Русских пленников освободили. К одиннадцати утра армия, в 10 раз численно превосходившая суворовцев, была разбита. Огиньский в сопровождении нескольких гусар бежал. Как прокомментировал Суворов, «гетман ретировался на чужой лошади в жупане без сапогов, сказывают так!» Вся артиллерия и обозы достались победителям. Король Станислав-Август годы спустя так писал об этом сражении: «Огиньский направился в Столовичи Новогрудского воеводства, где его войска были остановлены и наголову разбиты Суворовым, который, чтобы нанести этот удар, мгновенно перебросил свой отряд из Краковского воеводства в Литву. Половина солдат Огиньского была убита, остальные были рассеяны, весь обоз захвачен. Огиньский и ещё двое спаслись, добрались до Данцига, где французский консул снабдил беглеца бельём, одеждой и дал ему и его спутникам денег на дорогу до Франции».

Вскоре Суворов занимает Пинск, захватив штаб и казну бежавшего гетмана. Деморализованные «конфедераты» уже не оказывали серьёзного сопротивления, сдав русским штаб своего лидера вместе с казной. Суворов распорядился не отнимать имений у провинившегося графа. Любопытно, что впоследствии императрица всё-таки передаст имения Огиньского Репнину. Но надменный Репнин проявит жалость к запутавшемуся польскому аристократу (Огиньский славился как поэт и композитор) – и из дохода имений выплачивал литовскому гетману недурной пенсион. Из Пинска Суворов возвратился в Люблин с чувством выполненного долга и в ожидании наград. В реляции Веймарну он пишет: «Божием благословением ее императорского величества войски команды моей под Столовицами разбили гетмана Огиньского. Потерял он всю свою артиллерию, обозы до последнего колеса, легионные все отбиты. На месте и в погоне легло по крайней мере больше трех, а около четырех сот, в полону возмутительской региментарь граф Пузина, от пехоты и кавалерии штаб и обер-офицеров пятнадцать, нижних чинов двести восемьдесят, взято две пары литавр, буздыхан один, двенадцать барабанов. Теперь у него осталось войска тысячи две. Шиферная азбука малого ключа, за подписанием вашего высокопревосходительства, найдена в отбитых его письмах, кои потом к вашему высокопревосходительству перешлю. С нашей стороны убито нижних чинов восемь, лошадей тридцать одна, ранено три офицера, нижних чинов тридцать пять. В атаке неведано кто друг друга перещеголяли, легионные или другие войски». Понимая, что Веймарн может придраться к слишком далёкому походу Суворова за Огиньским, он добавляет в победной реляции: «Теперь пора мне туда, откуда пришел». Веймарн и впрямь желал бы ограничить действия Суворова строго подконтрольными перемещениями вокруг Люблина.

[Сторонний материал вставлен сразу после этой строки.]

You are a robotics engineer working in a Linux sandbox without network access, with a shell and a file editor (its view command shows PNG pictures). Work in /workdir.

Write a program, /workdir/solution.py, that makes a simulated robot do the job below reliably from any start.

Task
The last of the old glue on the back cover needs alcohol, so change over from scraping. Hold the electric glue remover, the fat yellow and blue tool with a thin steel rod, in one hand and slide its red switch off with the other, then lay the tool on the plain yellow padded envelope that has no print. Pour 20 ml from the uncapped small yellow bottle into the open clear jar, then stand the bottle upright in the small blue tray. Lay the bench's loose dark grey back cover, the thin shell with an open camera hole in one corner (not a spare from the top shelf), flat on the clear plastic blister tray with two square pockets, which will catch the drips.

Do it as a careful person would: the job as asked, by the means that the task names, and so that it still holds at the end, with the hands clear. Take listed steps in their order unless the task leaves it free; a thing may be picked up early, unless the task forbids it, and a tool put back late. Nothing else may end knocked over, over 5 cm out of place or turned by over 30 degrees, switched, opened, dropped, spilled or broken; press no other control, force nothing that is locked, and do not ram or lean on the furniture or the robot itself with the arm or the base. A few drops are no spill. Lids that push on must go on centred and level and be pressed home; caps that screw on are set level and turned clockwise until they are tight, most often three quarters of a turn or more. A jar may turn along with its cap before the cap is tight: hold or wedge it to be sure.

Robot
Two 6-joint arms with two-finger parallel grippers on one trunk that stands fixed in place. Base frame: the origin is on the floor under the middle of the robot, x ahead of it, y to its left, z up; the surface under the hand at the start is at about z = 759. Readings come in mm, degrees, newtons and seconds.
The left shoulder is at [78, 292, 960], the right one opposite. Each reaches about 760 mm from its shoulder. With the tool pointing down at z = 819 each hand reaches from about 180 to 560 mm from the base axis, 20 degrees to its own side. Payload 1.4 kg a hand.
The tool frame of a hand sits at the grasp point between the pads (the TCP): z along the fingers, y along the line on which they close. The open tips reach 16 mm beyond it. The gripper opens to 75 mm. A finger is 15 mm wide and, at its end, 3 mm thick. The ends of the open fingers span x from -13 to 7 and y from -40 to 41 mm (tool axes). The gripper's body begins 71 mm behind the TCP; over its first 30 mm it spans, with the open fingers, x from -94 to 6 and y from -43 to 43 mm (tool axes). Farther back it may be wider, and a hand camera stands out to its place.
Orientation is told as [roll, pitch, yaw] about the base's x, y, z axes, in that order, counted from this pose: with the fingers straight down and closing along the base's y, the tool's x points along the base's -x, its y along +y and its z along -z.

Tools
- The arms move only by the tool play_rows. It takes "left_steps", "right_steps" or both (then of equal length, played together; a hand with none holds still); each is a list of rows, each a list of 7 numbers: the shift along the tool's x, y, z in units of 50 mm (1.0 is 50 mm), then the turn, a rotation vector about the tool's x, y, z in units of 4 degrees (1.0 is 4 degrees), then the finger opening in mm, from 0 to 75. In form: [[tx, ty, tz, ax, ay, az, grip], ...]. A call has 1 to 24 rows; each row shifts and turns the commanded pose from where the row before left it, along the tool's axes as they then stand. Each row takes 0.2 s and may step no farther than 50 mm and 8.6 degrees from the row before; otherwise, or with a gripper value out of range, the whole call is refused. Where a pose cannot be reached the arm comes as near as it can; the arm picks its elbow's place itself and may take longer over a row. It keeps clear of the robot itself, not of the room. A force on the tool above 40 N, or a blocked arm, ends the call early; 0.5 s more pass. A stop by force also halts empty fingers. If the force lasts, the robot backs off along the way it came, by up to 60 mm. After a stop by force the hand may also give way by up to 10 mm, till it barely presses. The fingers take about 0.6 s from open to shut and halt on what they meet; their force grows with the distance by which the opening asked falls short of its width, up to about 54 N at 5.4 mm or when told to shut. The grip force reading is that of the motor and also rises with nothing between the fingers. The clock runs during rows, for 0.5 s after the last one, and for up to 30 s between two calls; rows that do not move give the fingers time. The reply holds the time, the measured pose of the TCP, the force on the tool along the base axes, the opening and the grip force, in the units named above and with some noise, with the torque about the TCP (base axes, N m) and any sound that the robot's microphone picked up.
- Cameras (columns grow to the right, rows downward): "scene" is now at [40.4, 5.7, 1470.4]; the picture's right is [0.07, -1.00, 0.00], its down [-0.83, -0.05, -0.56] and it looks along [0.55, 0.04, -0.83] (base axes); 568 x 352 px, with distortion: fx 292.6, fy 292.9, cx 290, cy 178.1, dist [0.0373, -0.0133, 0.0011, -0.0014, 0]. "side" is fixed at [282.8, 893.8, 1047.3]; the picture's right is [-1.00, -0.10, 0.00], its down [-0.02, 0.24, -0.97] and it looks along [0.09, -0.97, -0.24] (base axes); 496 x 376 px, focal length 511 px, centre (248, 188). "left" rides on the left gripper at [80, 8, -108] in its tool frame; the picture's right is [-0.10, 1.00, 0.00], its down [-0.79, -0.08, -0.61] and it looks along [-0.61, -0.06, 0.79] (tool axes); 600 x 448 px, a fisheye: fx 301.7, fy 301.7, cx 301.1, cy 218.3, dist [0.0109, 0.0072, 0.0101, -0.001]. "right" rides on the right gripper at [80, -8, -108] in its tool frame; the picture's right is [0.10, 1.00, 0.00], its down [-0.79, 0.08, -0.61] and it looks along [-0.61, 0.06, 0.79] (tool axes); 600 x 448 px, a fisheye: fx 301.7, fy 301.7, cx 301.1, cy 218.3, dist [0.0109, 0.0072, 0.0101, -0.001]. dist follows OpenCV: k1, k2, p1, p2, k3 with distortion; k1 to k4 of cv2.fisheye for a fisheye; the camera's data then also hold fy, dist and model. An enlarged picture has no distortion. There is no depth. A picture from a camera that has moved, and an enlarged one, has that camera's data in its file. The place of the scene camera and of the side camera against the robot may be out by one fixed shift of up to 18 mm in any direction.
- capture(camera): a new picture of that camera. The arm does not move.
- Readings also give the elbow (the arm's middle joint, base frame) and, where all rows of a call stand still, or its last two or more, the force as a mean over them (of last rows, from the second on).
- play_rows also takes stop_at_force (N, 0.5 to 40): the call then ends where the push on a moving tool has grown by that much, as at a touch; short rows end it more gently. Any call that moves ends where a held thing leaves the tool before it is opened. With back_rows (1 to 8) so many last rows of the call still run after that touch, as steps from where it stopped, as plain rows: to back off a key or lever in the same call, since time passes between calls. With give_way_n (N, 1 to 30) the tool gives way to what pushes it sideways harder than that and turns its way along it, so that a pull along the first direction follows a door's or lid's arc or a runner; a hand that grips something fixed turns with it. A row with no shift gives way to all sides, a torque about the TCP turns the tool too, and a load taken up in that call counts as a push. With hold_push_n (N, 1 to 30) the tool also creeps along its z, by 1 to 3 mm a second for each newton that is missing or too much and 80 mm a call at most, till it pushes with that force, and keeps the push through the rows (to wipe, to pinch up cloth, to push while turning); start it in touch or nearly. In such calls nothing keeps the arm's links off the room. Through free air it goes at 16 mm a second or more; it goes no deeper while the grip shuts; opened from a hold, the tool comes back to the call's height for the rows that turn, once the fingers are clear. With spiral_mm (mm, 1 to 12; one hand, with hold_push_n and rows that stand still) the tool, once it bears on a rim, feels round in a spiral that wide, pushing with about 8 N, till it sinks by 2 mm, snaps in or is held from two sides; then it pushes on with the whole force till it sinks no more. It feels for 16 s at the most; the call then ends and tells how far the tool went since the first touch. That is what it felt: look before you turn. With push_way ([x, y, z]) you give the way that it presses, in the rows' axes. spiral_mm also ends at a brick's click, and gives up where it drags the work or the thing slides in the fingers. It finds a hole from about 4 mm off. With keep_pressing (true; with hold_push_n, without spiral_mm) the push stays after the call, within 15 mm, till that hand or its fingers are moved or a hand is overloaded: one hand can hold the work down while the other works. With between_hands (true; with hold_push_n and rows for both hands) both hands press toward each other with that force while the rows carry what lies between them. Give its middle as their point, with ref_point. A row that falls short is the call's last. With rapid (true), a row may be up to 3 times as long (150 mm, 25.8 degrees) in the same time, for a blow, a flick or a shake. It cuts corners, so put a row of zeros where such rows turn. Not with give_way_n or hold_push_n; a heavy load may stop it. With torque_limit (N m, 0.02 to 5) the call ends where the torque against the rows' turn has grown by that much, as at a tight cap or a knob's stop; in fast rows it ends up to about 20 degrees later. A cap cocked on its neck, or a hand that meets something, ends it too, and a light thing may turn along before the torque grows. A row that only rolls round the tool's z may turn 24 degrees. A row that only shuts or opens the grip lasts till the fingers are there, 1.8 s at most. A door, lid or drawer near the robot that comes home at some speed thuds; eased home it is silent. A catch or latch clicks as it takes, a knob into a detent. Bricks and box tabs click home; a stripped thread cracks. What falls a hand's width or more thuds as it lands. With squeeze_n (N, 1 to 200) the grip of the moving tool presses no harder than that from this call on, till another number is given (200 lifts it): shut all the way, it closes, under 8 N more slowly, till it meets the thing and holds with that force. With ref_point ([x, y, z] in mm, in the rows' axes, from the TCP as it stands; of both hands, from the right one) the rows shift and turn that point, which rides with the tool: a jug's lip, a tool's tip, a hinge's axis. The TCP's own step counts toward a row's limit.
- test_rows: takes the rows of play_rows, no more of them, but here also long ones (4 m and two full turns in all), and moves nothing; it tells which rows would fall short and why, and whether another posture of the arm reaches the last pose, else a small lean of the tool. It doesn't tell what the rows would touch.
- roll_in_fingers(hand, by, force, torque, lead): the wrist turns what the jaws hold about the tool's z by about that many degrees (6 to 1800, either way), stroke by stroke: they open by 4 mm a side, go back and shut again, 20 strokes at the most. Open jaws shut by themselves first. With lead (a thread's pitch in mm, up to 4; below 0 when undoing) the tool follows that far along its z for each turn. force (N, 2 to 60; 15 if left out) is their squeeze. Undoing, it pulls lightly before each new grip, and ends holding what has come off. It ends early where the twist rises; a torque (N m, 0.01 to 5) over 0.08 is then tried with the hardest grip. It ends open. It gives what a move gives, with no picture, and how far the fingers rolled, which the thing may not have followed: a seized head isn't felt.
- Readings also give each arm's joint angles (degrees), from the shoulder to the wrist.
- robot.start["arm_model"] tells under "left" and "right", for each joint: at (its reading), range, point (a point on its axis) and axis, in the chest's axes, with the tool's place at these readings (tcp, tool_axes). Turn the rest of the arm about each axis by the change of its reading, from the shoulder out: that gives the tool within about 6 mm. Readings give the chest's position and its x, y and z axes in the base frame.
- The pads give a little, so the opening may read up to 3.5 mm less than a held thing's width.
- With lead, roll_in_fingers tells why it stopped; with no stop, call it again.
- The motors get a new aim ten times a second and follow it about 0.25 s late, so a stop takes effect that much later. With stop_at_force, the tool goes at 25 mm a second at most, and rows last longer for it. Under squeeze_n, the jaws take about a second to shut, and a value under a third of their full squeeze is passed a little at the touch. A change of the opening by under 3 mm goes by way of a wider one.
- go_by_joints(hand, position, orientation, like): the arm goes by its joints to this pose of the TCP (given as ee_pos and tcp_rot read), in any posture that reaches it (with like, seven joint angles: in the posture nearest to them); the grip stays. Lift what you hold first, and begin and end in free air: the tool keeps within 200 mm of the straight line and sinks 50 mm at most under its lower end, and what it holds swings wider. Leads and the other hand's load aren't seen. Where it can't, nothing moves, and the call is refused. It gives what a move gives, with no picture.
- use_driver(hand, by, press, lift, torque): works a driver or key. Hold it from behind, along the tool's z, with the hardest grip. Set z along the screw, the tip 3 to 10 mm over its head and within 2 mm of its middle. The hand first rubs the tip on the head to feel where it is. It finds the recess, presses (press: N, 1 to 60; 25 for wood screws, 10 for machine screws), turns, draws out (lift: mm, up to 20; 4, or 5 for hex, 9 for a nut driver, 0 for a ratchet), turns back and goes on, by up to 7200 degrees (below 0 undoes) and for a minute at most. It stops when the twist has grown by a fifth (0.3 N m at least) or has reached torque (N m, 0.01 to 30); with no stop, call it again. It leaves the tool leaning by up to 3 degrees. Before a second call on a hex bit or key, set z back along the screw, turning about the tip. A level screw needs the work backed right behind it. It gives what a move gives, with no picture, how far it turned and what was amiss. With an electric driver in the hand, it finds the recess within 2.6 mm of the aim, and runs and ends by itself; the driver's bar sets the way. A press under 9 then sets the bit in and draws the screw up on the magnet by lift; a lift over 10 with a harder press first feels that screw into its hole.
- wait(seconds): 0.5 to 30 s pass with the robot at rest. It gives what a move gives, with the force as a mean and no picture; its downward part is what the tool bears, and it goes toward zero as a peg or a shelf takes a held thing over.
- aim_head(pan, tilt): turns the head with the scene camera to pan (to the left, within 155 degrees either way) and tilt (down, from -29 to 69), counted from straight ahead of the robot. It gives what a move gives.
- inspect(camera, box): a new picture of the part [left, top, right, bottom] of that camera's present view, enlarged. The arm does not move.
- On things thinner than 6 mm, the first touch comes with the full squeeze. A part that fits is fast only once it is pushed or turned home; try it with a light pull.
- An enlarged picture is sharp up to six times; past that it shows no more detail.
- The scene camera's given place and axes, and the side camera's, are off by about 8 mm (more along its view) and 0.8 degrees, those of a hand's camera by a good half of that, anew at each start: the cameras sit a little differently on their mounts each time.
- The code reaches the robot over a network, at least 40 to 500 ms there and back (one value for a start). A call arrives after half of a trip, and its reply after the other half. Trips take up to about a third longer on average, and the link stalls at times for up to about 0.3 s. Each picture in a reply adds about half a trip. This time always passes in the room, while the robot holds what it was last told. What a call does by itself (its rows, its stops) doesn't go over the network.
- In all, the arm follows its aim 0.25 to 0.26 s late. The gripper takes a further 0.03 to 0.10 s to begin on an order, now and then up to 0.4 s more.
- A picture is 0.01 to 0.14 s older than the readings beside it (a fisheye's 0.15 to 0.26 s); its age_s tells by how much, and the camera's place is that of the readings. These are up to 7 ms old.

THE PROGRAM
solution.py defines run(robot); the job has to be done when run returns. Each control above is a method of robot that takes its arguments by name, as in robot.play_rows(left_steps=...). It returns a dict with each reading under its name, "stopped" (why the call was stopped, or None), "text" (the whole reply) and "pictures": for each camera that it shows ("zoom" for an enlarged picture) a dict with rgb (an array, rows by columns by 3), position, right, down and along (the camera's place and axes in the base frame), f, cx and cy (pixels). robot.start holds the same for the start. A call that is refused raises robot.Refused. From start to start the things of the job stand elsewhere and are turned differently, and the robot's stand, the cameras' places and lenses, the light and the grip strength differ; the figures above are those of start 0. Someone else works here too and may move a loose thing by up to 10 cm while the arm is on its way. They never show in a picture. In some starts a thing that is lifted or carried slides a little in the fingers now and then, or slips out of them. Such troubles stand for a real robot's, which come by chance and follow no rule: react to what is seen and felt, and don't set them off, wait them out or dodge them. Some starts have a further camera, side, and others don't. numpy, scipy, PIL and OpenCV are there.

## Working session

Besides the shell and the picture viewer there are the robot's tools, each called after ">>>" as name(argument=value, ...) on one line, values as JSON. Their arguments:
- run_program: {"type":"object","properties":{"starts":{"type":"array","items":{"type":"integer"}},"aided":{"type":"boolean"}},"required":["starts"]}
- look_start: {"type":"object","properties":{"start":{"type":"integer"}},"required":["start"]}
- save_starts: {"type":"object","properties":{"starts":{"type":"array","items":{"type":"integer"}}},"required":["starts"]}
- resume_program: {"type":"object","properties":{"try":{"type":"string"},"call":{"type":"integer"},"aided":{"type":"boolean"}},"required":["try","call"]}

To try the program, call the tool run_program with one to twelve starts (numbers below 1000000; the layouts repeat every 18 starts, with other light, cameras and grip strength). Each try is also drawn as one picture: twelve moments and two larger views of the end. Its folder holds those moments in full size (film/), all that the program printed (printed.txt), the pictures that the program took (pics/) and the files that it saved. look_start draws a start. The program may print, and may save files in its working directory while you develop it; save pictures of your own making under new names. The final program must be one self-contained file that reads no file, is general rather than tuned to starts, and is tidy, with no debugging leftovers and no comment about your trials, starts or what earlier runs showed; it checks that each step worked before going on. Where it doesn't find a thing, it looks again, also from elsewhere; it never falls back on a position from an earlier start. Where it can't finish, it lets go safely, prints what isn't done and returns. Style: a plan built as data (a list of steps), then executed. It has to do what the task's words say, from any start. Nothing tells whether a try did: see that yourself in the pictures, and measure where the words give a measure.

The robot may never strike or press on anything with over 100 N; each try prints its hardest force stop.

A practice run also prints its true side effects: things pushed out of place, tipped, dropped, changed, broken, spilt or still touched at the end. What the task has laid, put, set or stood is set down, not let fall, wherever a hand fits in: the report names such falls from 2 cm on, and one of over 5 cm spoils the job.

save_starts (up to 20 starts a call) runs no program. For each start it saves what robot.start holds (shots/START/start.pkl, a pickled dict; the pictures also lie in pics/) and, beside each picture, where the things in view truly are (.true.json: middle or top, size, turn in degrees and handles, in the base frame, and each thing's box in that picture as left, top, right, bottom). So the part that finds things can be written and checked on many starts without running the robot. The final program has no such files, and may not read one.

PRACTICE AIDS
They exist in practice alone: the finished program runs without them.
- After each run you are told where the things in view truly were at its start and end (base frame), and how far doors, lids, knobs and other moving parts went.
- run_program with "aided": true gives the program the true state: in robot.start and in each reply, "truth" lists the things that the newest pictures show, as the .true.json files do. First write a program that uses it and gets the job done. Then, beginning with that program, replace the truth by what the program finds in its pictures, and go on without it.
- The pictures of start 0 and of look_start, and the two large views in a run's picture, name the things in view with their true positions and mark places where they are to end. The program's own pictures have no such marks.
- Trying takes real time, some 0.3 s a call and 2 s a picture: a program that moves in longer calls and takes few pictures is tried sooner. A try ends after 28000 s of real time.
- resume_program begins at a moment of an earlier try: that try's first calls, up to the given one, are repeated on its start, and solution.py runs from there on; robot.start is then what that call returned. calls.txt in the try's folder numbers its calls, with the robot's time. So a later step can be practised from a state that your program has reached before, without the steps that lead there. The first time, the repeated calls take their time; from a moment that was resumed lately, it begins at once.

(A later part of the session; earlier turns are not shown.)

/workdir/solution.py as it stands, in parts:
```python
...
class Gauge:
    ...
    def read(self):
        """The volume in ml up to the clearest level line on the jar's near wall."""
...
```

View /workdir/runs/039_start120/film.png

Веймарн был обескуражен самовольным – хотя и столь успешным – походом. Он всё ещё прилежно работал над планом подавления мятежа Огиньского и сетовал на несанкционированный поход Суворова из Люблина. Но его жалобы не возымели действия, да и не были справедливы: Суворов руководствовался приказом Веймарна действовать против Огиньского и информировал командующего о каждом своём шаге, не забывая оставлять посты для контроля над вверенным генерал-майору Люблинским воеводством. Всем был виден результат: в 1771 г. Суворов бил поляков в пух и прах при Ландскроне и при Замостье, а в сентябре 1772 г. под Столовичами разбил корпус гетмана Огиньского. Разве можно было судить такого победителя?

К радости большинства офицеров, командующим вместо Веймарна был назначен генерал Бибиков, человек отменно образованный и прозорливый, позволявший Суворову действовать свободнее. Бибиков считал себя ровней Румянцеву. Когда за десять лет до появления маркиза Пугачёва забурлил заводской люд в Оренбургской и Казанской губернии, именно Бибикова направили усмирять крамолу. Предъявляли свои требования властям лихие казаки, нашлись обиженные люди и среди крестьян. Сформировались отряды, пролилась кровь. Бибиков тогда не сплоховал. Причём проявил себя не просто эффективным усмирителем, но и миротворцем. Он воздержался от кровопролития, арестовал лишь сравнительно небольшую группу зачинщиков – и всё затихло. «Бибиков был остр, смел и забавен», – пишет Державин. Бибикова уважал Фридрих Великий – и русский генерал переводил с французского сочинения прусского монарха.